Over time, as the science of eugenics became discredited (thanks in part to the Nazi’s embrace of the concept), Gesell’s views evolved away from the controversial theory and toward a view that recognized a more subtle interaction between nature and nurture. Arnold went on to a distinguished and influential career, the highest profile child development specialist until Dr. Spock. He served on the faculty of Yale University for 37 years, founding the Yale Child Study Center. After he retired, he ran the Gesell Institute of Child Development in New Haven, Connecticut.
The Judge
Arnold’s son, Gerhard (1911-1993), also could not escape controversy, although he wasn’t usually the cause of it. He graduated from Yale Law School in 1935 and landed a job at the Securities and Exchange Commission right after it was created. He led major investigations of Wall Street and of the insurance industry, then joined a private law firm where he specialized in anti-trust cases, even arguing cases before the US Supreme Court.

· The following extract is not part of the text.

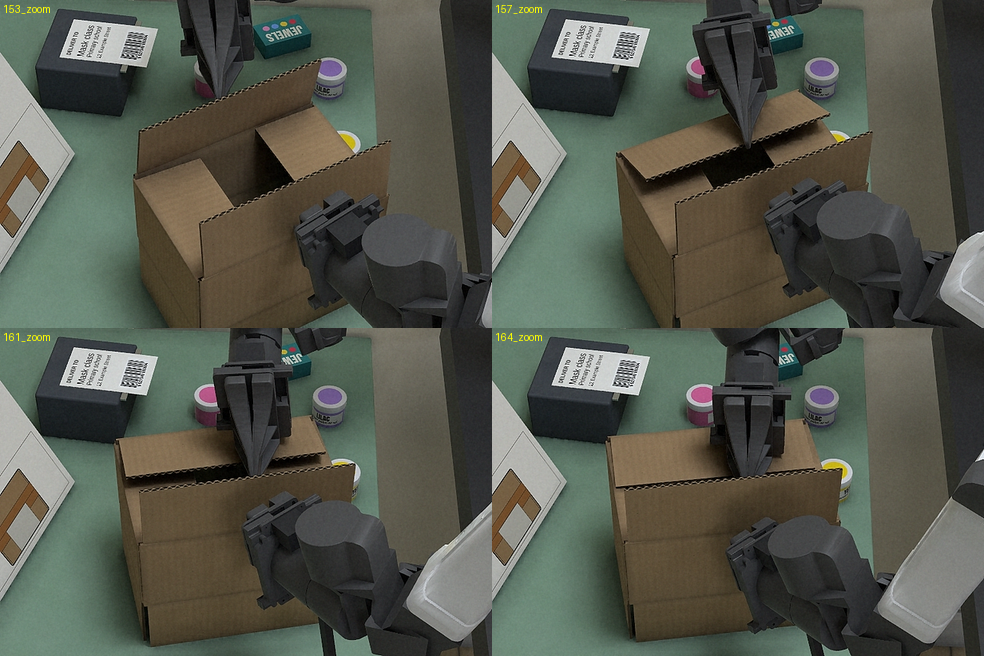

In 1967, President Johnson appointed Arnold to the federal judiciary in Washington, DC. Throughout his career, he used his position on the court to take a strong stand against abuses of power. He was the presiding judge for a number of high-profile cases related to Watergate, the Pentagon Papers, and the Iran-contra scandal. In the 1971 Pentagon Papers case, he was the only judge (of 29 involved in the case) who refused to issue an injunction to stop the New York Times from publishing the infamous documents, writing:
It should be obvious that the interests of the Government are inseparable from the interests of the public. These are one and the same, and the public interest makes an instant plea for publication.
In 1986, he laid out his views on democracy to a group of 98 newly minted US citizens, advising them:
You are now part of a great experiment in government…Don’t be willing to leave government to others. Participate…Demand competence in your leaders. Seek out the good, shun the bad. Vote. Work. Help others. Be useful. Obey the law. Speak out against intolerance. Get involved. Use your minds, not your fists. Your voice will be heard.
Judge Gesell was married to Marion Pike for 50 years. They had a son and a daughter, who are no doubt continuing the family’s tradition of changing the world.